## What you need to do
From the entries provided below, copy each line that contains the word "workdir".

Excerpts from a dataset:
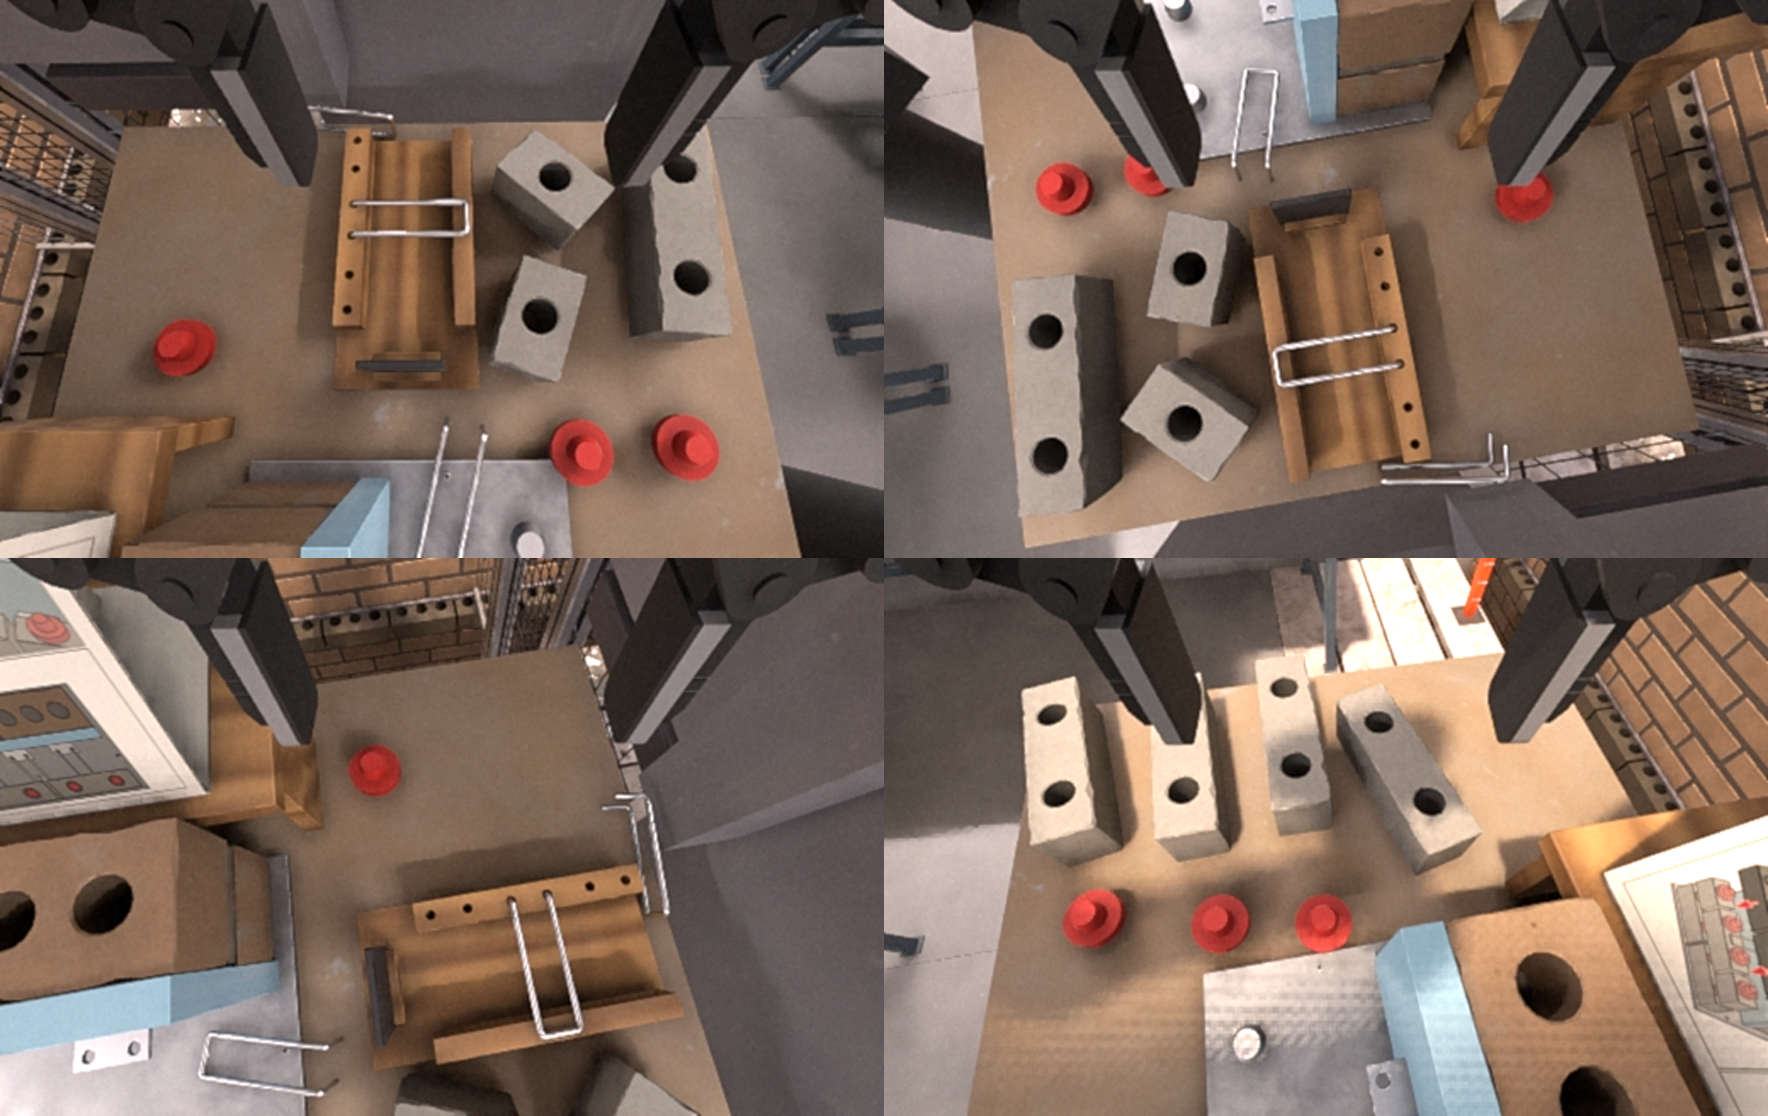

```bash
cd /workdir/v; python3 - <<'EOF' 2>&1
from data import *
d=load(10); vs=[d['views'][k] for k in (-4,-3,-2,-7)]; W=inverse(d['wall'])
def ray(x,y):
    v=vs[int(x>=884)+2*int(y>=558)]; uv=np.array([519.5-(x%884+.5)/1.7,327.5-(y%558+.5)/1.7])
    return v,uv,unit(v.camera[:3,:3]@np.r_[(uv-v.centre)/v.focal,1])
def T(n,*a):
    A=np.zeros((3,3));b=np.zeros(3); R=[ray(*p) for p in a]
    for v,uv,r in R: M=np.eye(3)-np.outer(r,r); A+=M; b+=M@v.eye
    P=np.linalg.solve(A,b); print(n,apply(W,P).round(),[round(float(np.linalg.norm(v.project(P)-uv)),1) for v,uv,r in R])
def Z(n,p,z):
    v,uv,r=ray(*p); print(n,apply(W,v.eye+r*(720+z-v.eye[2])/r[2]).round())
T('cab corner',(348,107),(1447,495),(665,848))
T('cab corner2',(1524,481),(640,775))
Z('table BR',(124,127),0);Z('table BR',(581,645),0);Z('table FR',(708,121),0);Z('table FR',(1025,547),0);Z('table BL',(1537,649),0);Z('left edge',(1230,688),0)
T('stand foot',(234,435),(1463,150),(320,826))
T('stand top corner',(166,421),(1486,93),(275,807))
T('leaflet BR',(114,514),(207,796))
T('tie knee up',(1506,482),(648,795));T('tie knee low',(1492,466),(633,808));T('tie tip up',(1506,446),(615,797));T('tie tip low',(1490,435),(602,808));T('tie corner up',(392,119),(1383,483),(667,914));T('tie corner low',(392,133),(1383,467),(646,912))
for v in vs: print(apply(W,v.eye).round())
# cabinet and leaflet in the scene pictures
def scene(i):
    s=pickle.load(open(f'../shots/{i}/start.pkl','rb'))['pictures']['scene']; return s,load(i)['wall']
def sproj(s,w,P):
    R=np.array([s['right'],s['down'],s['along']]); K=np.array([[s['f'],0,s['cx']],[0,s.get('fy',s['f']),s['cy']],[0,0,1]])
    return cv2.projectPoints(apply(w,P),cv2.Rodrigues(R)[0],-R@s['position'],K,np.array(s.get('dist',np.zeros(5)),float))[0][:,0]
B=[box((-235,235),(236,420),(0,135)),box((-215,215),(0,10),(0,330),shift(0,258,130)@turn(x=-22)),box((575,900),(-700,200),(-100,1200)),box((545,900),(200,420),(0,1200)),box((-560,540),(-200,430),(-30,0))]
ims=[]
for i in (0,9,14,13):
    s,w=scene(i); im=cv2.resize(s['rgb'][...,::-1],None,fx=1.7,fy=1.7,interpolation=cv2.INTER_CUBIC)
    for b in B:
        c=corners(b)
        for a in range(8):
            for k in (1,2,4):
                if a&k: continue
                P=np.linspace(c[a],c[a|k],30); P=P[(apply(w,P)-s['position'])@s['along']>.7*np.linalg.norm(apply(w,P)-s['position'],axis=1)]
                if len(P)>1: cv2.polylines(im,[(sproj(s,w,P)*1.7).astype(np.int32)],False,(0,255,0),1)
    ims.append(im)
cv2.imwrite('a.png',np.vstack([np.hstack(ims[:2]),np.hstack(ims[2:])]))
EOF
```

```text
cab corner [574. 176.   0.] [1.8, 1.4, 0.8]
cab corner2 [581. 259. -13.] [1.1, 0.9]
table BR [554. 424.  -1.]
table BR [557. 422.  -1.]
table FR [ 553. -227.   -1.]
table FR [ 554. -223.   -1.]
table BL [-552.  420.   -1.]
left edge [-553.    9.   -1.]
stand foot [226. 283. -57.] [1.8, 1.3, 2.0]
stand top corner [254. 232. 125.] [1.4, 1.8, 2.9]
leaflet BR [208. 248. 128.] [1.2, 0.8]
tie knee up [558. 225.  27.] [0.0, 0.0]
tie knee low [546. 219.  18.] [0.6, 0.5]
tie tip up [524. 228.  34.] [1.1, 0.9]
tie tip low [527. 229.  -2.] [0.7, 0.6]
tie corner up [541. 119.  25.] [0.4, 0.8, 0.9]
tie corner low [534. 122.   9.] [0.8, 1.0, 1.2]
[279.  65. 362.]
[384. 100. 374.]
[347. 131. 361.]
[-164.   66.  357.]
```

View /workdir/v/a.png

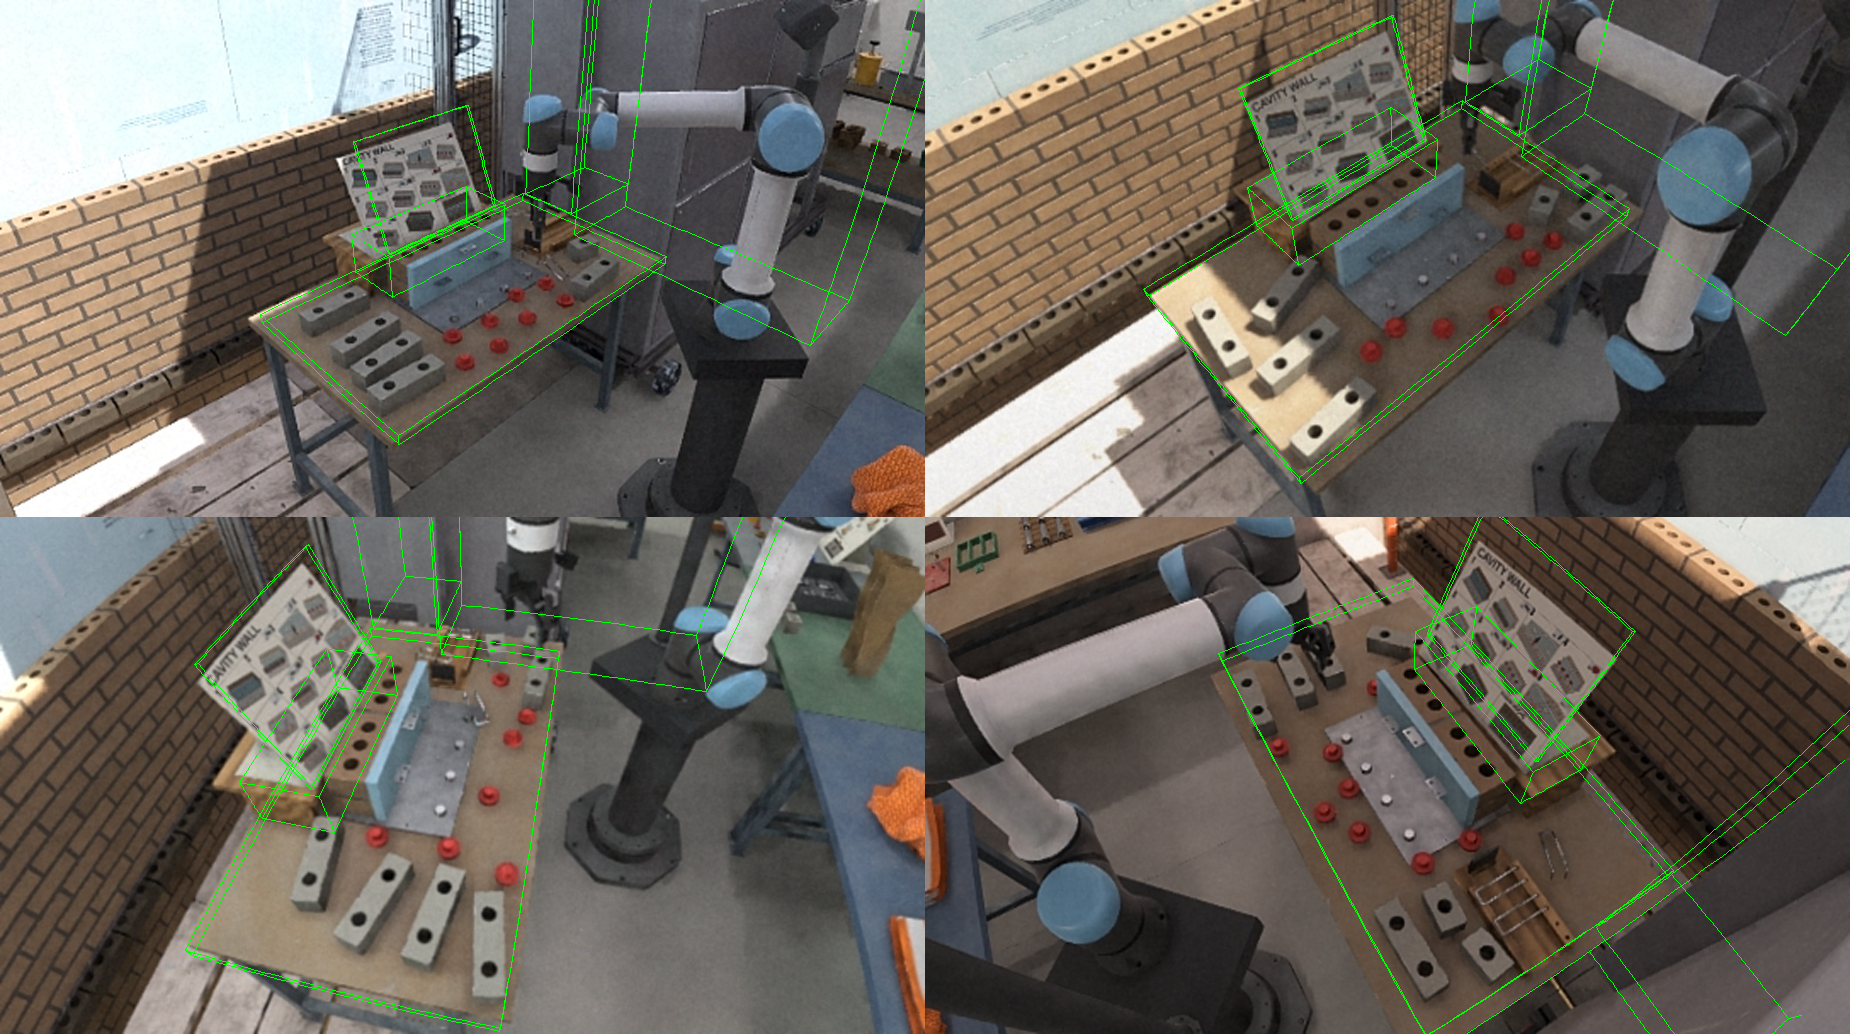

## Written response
cd /workdir/v; python3 - <<'EOF' 2>&1
View /workdir/v/a.png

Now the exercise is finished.